By Danielle Martin
The Toronto Star
August 15, 2007
What will the Canadian Medical Association do next?
Condemned by the public, editorial boards and politicians of all persuasions for its recent policy statement “Medicare Plus,” the CMA will have some explaining to do to its members — and to Canadians — at its annual meeting in Vancouver next week, Aug. 19 to 22.
Few Canadians would disagree with CMA president Colin McMillan’s speech releasing the recommendations in “Medicare Plus” calling for more doctors, nurses and other health professionals; for a broader spectrum of standards and a publicly funded guarantee to protect us against unreasonable wait times; and for the expansion of medicare to cover services like expensive drugs and long-term care.
These proposals recognize that our publicly funded system needs reforming to meet the needs of our aging population, the massive growth in pharmaceuticals and the shift away from a hospital and physician-centric model of health care.
However, conspicuously absent from McMillan’s remarks — and from the CMA’s Ipsos Reid poll on Canadians’ attitudes towards “Medicare Plus” — was the proposal that doctors be permitted to work in both public and private systems (dual practice) and that patients be allowed to buy private insurance for some publicly funded services covered by medicare.
It’s as if the CMA were embarrassed about this aspect of its policy and decided not to highlight it in public statements and surveys.

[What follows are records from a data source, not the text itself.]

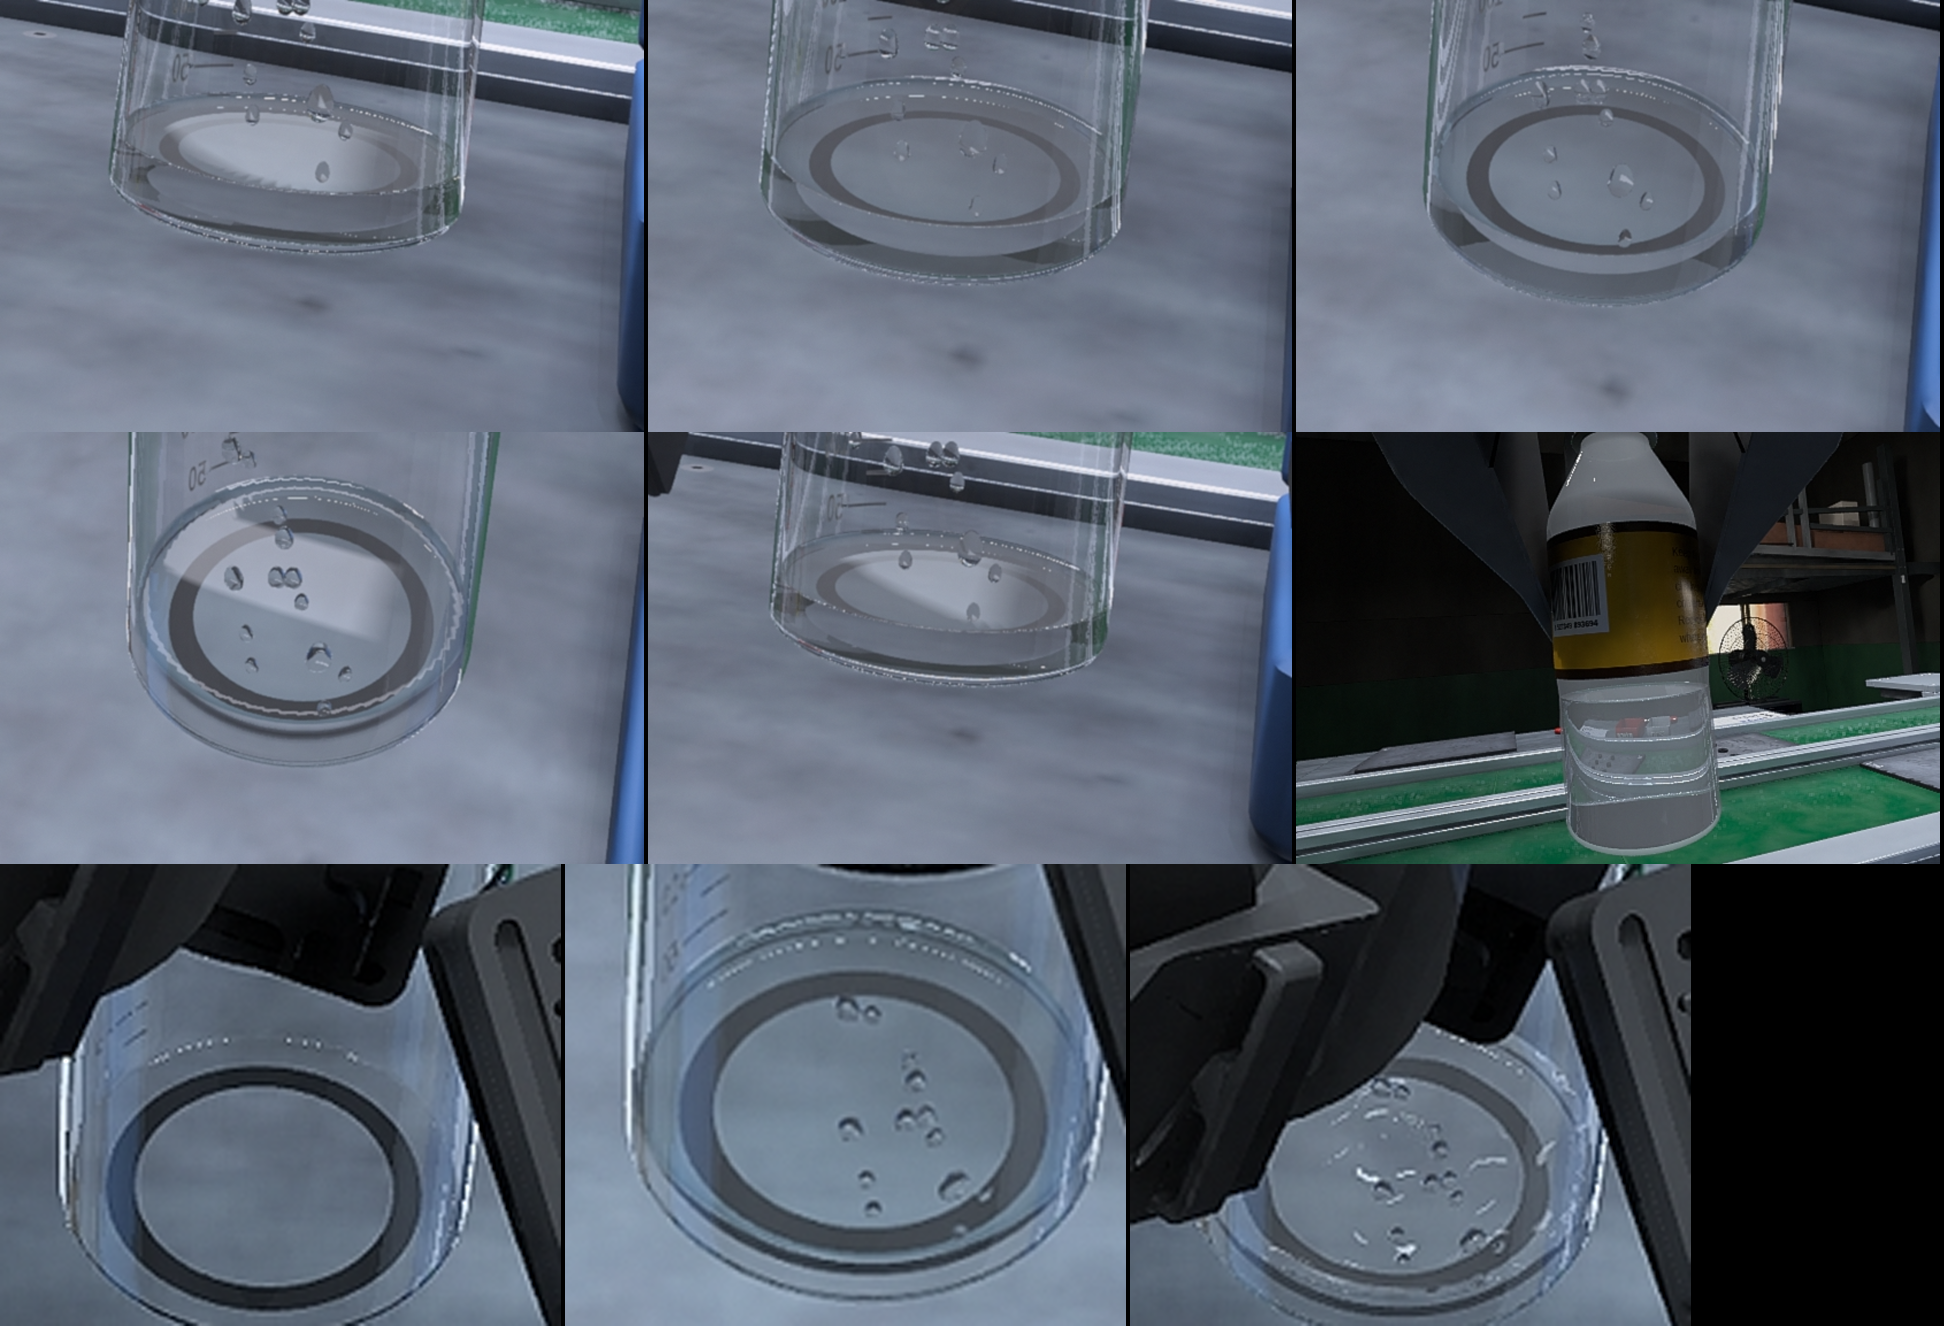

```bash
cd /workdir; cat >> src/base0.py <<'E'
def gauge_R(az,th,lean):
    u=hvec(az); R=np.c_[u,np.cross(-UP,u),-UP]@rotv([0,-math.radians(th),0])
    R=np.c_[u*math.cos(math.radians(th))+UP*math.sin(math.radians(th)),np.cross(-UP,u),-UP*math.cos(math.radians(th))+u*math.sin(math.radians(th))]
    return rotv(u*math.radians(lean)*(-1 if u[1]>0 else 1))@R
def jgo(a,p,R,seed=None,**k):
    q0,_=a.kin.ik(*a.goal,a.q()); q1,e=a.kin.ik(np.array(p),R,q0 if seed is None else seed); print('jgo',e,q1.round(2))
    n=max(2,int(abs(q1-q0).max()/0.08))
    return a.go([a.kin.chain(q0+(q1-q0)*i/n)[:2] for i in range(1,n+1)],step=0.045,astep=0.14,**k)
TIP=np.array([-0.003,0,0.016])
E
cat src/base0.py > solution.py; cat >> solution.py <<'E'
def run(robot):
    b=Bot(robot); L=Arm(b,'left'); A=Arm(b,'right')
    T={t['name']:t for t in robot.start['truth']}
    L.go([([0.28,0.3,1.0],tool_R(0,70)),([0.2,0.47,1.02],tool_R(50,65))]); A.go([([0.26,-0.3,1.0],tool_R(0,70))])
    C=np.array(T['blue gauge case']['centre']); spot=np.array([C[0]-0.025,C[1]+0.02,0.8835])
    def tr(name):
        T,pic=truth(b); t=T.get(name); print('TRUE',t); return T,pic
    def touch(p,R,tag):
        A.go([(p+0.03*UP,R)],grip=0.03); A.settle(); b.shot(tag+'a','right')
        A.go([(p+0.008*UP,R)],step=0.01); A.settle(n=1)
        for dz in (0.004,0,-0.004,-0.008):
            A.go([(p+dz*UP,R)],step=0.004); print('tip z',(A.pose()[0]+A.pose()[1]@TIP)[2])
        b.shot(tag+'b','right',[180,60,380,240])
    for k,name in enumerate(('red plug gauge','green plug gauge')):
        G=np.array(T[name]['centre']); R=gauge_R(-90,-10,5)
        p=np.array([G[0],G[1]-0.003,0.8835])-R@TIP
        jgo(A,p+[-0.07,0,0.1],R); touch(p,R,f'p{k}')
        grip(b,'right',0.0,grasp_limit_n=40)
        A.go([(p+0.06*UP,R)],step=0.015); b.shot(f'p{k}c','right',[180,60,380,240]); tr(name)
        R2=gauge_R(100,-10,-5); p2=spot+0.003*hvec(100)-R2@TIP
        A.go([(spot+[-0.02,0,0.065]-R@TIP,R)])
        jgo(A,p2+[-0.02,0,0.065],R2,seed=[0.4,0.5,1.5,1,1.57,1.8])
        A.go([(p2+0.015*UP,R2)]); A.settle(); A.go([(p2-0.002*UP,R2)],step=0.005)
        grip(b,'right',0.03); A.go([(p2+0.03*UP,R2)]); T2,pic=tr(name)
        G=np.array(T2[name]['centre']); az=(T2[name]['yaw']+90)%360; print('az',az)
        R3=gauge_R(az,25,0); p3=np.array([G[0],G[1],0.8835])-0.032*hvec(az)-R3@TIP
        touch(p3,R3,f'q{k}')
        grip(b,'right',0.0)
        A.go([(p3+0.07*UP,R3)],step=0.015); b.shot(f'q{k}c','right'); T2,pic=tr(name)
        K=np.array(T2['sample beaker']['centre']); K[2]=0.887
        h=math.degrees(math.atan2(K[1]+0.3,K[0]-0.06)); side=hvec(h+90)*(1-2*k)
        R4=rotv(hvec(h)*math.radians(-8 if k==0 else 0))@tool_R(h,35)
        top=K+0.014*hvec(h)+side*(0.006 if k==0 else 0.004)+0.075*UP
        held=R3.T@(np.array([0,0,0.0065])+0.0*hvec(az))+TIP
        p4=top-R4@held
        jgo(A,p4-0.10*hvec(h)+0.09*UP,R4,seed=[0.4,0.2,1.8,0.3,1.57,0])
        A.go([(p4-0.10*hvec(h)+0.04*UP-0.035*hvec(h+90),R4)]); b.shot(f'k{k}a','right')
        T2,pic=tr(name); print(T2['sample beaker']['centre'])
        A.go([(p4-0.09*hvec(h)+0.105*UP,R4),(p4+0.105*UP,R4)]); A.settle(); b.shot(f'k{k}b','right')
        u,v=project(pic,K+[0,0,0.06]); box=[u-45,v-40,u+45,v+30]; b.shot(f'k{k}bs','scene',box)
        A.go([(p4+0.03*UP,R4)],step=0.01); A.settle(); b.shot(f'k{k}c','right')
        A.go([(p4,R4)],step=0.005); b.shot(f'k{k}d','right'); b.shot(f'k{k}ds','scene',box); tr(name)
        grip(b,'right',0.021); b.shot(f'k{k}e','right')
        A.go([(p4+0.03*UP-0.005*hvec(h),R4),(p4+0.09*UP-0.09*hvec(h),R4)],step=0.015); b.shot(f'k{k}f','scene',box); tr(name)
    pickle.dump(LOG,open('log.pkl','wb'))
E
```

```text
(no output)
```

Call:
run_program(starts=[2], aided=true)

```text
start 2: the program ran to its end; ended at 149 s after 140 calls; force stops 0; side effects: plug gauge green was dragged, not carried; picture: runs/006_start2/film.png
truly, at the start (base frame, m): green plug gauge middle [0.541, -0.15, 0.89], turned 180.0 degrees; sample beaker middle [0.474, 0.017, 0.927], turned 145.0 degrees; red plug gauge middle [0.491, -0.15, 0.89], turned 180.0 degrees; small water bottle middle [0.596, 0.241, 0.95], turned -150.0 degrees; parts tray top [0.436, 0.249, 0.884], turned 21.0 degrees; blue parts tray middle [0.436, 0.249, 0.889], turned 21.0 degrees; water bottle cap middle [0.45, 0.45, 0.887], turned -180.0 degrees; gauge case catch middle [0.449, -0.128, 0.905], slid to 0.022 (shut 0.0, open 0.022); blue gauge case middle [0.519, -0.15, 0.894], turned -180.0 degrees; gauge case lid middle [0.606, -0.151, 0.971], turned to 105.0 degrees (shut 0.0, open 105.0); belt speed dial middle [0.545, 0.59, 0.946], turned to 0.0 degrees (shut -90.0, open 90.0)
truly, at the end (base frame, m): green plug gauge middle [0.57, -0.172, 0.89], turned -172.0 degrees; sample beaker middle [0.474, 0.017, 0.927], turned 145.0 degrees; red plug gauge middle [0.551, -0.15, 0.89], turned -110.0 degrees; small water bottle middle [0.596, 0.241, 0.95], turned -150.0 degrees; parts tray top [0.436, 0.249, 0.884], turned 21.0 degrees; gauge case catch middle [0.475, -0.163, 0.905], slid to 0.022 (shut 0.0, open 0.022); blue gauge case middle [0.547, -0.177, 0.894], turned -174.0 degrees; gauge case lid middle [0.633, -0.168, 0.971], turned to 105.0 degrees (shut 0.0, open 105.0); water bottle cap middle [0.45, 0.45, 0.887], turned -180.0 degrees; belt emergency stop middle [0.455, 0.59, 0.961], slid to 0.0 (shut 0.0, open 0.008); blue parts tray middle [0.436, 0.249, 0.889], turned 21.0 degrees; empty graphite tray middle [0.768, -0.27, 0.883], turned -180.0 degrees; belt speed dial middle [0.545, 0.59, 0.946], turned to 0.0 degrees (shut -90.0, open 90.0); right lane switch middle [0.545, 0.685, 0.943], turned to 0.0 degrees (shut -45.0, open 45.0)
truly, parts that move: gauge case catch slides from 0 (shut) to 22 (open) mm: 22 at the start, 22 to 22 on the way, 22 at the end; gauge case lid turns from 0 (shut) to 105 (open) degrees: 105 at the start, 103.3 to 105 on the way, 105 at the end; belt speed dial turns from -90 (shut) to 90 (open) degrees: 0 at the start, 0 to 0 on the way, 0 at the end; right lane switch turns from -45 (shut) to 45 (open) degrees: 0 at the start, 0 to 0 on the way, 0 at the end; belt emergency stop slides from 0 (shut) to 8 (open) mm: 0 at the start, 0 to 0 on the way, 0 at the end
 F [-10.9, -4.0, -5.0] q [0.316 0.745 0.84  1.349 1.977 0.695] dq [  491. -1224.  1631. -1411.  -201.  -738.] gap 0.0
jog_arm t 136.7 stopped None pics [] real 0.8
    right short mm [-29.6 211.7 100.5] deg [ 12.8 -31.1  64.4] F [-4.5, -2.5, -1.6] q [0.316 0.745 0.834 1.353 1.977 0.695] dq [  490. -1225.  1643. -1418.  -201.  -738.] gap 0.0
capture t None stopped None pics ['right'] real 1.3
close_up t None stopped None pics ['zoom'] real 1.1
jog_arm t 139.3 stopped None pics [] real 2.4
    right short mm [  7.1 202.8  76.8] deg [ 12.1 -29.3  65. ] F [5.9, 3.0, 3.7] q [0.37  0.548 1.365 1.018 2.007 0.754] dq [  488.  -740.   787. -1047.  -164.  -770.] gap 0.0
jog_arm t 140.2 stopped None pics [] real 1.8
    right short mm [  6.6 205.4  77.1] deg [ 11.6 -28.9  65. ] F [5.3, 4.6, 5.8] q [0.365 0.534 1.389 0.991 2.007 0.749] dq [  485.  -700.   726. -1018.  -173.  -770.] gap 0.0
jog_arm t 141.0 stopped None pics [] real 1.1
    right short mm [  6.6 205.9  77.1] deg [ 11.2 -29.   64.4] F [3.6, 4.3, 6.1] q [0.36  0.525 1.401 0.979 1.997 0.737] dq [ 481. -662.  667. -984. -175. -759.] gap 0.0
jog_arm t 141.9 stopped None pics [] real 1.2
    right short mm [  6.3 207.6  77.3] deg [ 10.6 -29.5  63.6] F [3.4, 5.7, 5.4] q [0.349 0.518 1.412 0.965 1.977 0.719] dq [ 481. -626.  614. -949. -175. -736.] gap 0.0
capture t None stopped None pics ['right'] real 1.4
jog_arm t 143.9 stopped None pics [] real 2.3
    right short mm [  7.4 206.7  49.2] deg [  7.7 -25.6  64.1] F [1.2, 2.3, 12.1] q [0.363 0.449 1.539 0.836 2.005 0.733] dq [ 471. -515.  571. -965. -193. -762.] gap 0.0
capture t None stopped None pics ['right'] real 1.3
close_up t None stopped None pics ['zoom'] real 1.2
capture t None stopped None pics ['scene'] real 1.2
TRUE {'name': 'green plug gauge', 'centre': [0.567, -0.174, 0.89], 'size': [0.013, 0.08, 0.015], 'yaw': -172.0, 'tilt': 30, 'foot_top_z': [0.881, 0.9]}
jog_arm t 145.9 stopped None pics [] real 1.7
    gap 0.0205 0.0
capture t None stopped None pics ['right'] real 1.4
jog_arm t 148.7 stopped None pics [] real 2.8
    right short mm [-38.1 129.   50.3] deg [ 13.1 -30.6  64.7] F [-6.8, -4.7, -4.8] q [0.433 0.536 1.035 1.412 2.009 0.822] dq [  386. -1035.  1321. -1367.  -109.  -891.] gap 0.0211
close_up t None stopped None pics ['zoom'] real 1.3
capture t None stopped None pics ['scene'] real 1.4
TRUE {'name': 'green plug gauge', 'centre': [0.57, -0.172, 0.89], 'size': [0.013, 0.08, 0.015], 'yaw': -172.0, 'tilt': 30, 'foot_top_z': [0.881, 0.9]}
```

And embarrassed it should be. There is a compelling body of evidence against parallel private insurance in the Canadian context. There is also an inherent conflict of interest for physicians working in dual practice since, as the public would understandably perceive, these physicians could have an interest in promoting longer wait times in the public system to increase use of the more lucrative private system.
This very evidence was reviewed in the CMA’s own 2006 discussion paper “It’s About Access!,” which found that the introduction of parallel private insurance:
* would not improve access to publicly insured services.
* would not lower costs or improve quality of care.
* could increase wait times for those who are not privately insured.
* could exacerbate human resource shortages in the public system.
Indeed, the CMA’s 2006 findings are in keeping with the recommendations of the Romanow Commission and the Kirby Senate Report against parallel private insurance, and with the experience of those few Western countries where it is actually permitted. Despite the repeated claims of incoming CMA president Brian Day, these countries do not include France and Germany. However, they do include the U.K., Australia and New Zealand, where experience has shown that parallel private insurance and dual practice reduces cost efficiency and increases wait times for patients in the public system. There is every reason to believe that this would also happen in Canada, particularly given our acute shortage of health professionals (which the CMA prominently and appropriately decries in “Medicare Plus”).
At a time when our neighbours to the south are absorbing the lessons of the Michael Moore film Sicko — including that health care should not be left to the profit motives of private insurers — the CMA should reject any regressive attempt to turn back the clock here in Canada. This is especially the case since, in comparison with the U.S., the evidence shows that Canada has as good or better health outcomes at significantly lower cost.
We all know medicare needs reform. Issues such as wait times, the rising cost of pharmaceuticals and our shortage of health-care professionals are real challenges that must be addressed. But nothing has happened to the health-care system in the last year to justify the CMA ignoring the findings of its own 2006 study. Rather, as McMillan himself acknowledged, “the fact of the matter is that governments ARE making progress” (his emphasis). As the Canadian Centre for Policy Alternatives has documented, across Canada there has been significant progress in reducing wait times through better management and team-based practice.
As CMA members and physicians, we need to ask our association why, if some physician resources are being underutilized, isn’t the CMA advocating for solutions that would increase patient care to all Canadians, on the basis of need, within the public system? Why is the CMA proposing dual practice and private insurance when this would pull nurses, technicians and other needed human resources out of the public system? Why is the CMA ignoring the evidence and separating itself from every other professional group on the issue of for-profit care?
During next week’s meeting, the CMA will have a chance to show a more constructive approach to health-care reform when delegates debate proposals on the expansion of homecare, pharmacare and environmental health — proposals that will help expand and modernize our publicly-funded health-care system to meet the needs of all Canadians, not just a wealthy few.
The misguided recommendations of “Medicare Plus” on private insurance and dual practice — which are not scheduled for debate — are best discarded like the bad medicine they are.
Danielle Martin is a family physician in Toronto and Chair of Canadian Doctors for Medicare.